国内マーケットに満足していると、すべてが中途半端に終わる。
これは多くのアーティストやクリエイターに共通する課題だ。
国内と海外の市場に大きな差がある時期には、自然と海外マーケットを意識する。
しかし、その差が縮まり、国内での成功が見えてくると、多くの人が国内に留まる傾向が強くなる。しかし、これは非常に危険な選択だ。
音楽マーケットを例に挙げると、1970年代から1980年代にかけて、海外の音源のクオリティは日本のそれをはるかに凌駕していた。

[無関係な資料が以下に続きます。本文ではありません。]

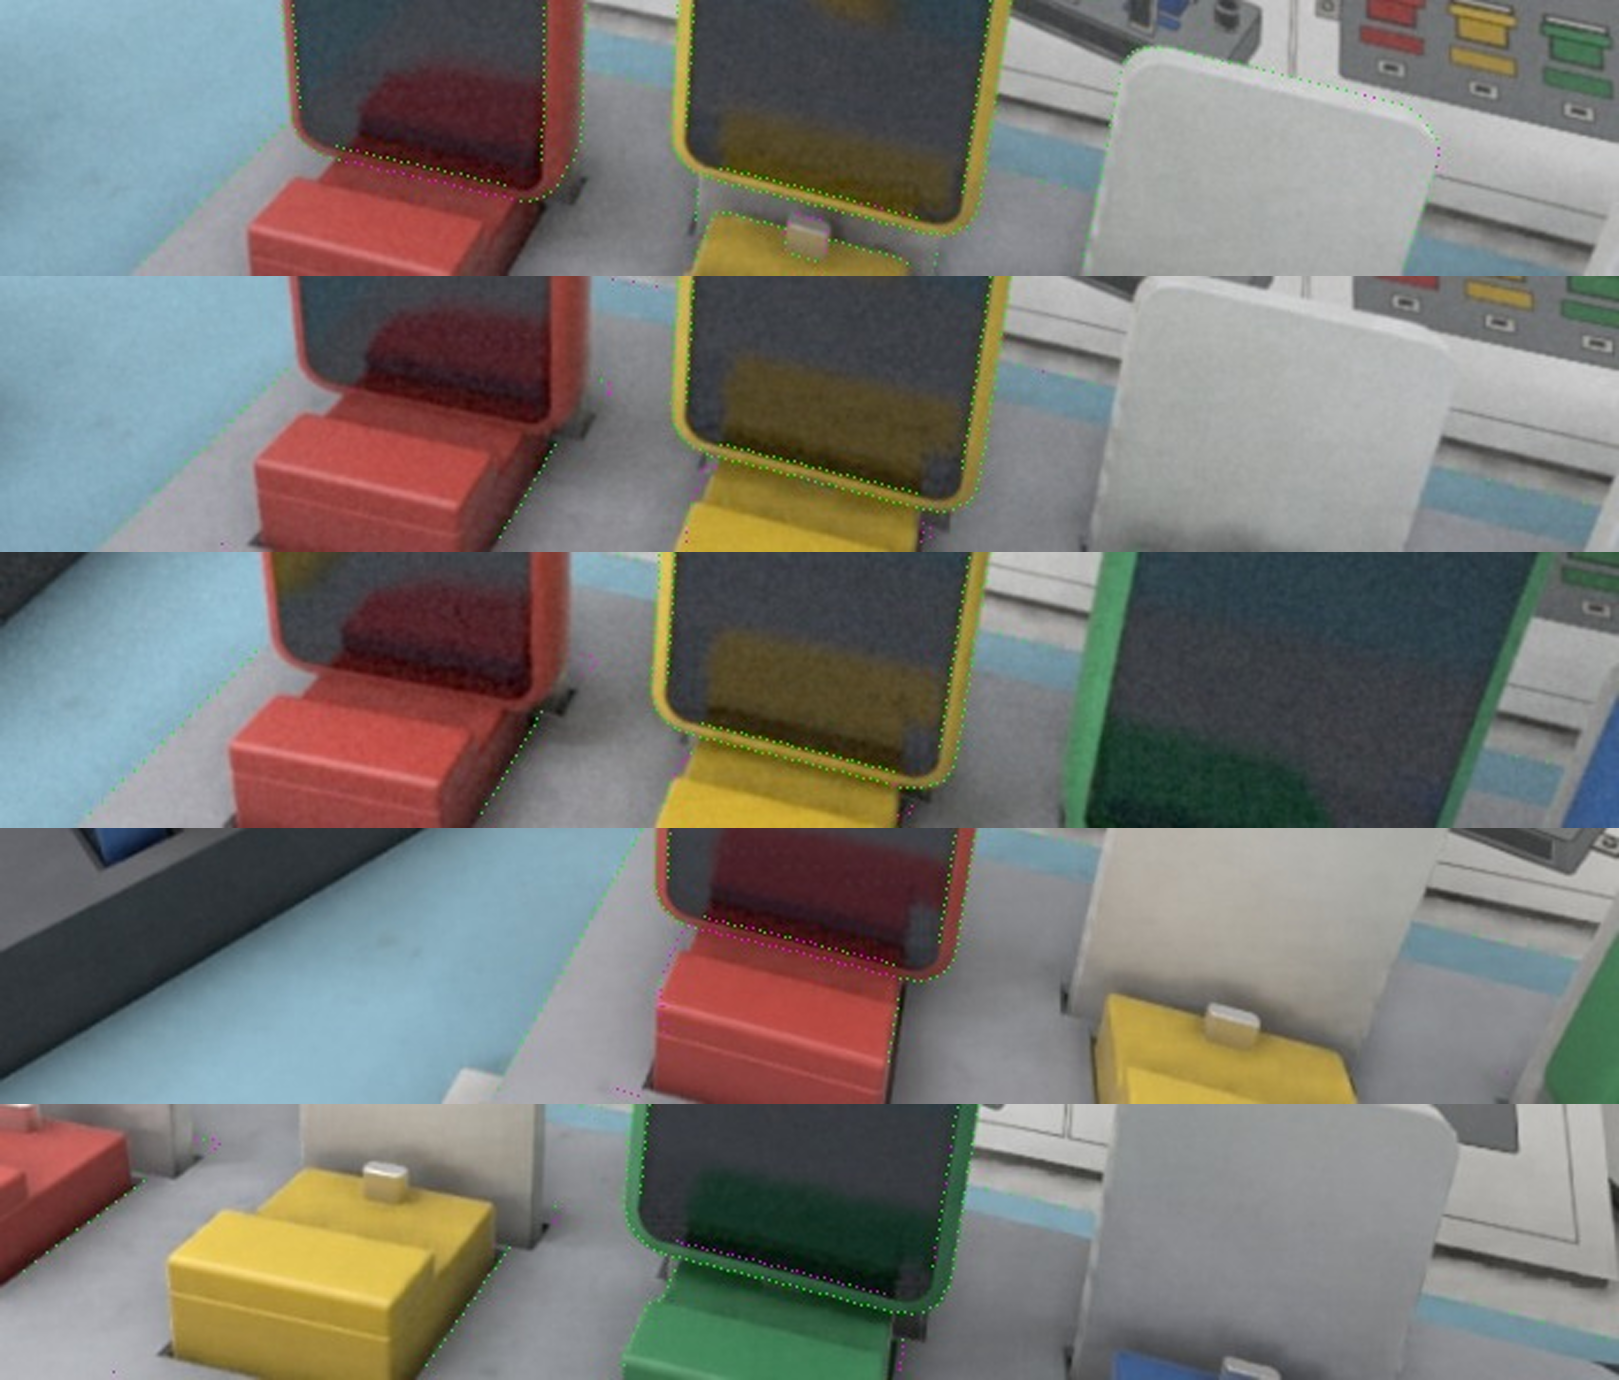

そのため、日本の歌謡曲文化と海外のMTVロックとの差は歴然としていた。
しかし、90年代以降、日本の音楽クオリティは飛躍的に向上し、国内市場は繁栄した。
この成功が逆にタコツボ化を引き起こしている。現在では、若年層が聞く音楽の90%以上が邦楽であり、海外の音楽はシェアを失いつつある。
映画市場も同様の傾向を見せている。
1990年代から2010年代にかけては洋画が優勢であったが、近年では邦画の市場シェアが拡大している。
一見すると、これは国内のカルチャーが成熟している証拠のように見えるが、実際には市場が閉鎖的になり、海外進出の機会を逃していることを示している。
このような状況は、海外から見ると日本市場が矮小化しているように映る。
日本の音楽や映画が近年積極的に海外に出て行っていないことは、国内マーケットのみに満足していることの表れである。このままでは、今が国内だけで満足できる最後の世代となるかもしれない。
さらに、減り続ける人口と高齢化は、国内市場の縮小を加速させる要因となっている。
過度なコロナ対策により、外部とのコミュニケーションが遮断された結果、婚姻数の低下が出産数の低下につながり、予想以上に早く人口減少と高齢化が進行している。
これにより、アート、音楽、映画などのカルチャー市場はさらに小さくなり、パイの取り合いが熾烈になることは避けられない。
過当競争の中で、多くのアーティストが生計を立てることが難しくなるだろう。
では、国内のタコツボ化から脱出して海外展開するにはどうしたらよいだろうか。
国内での成功事例を海外に持ち込む必要があるだろう。
まずは、国内市場での需要を把握し、そこで勝つための方法を確立することが重要である。
国内での勝ちパターンを知っていると、それを海外で試し、問題点を修正するというトライ&エラーを繰り返すことができる。
しかし、勝ちパターンが確立されていない状態で海外に出ても、何をすべきか分からず、時間を無駄にしてしまうだけである。
これからの時代は世界のマーケットを意識した活動を行うことが、今後の成功の鍵となる。
従い、すべての作品に関するテキストは事前に英語で作成しておく必要がある。
幸いなことに、現在では翻訳アプリやAIが充実しており、英語のテキスト作成に困ることはほとんどない。問題は、覚悟を決めて取り組むかどうかにかかっている。
海外の市場は国内よりもはるかに大きく、可能性は無限大である。
もちろん、デリバリー方法や配送コストなどの課題も存在する。
しかしながら、日本人アーティストの作品はクオリティから考えると欧米はもとより中国人作家よりも圧倒的に割安であり、これらのコストを含めても十分に競争力があるのだ。
国内市場に満足することなく、積極的に海外市場を目指すことが、今後のアーティストやクリエイターにとっては非常に重要である。
国内での成功を基盤に、海外での挑戦を続けることで、新たな可能性が広がり、より多くの人々に作品を届けることができるのだ。
国内外での成功を目指し、これからの活動に取り組んでいく覚悟を持つことが求められる。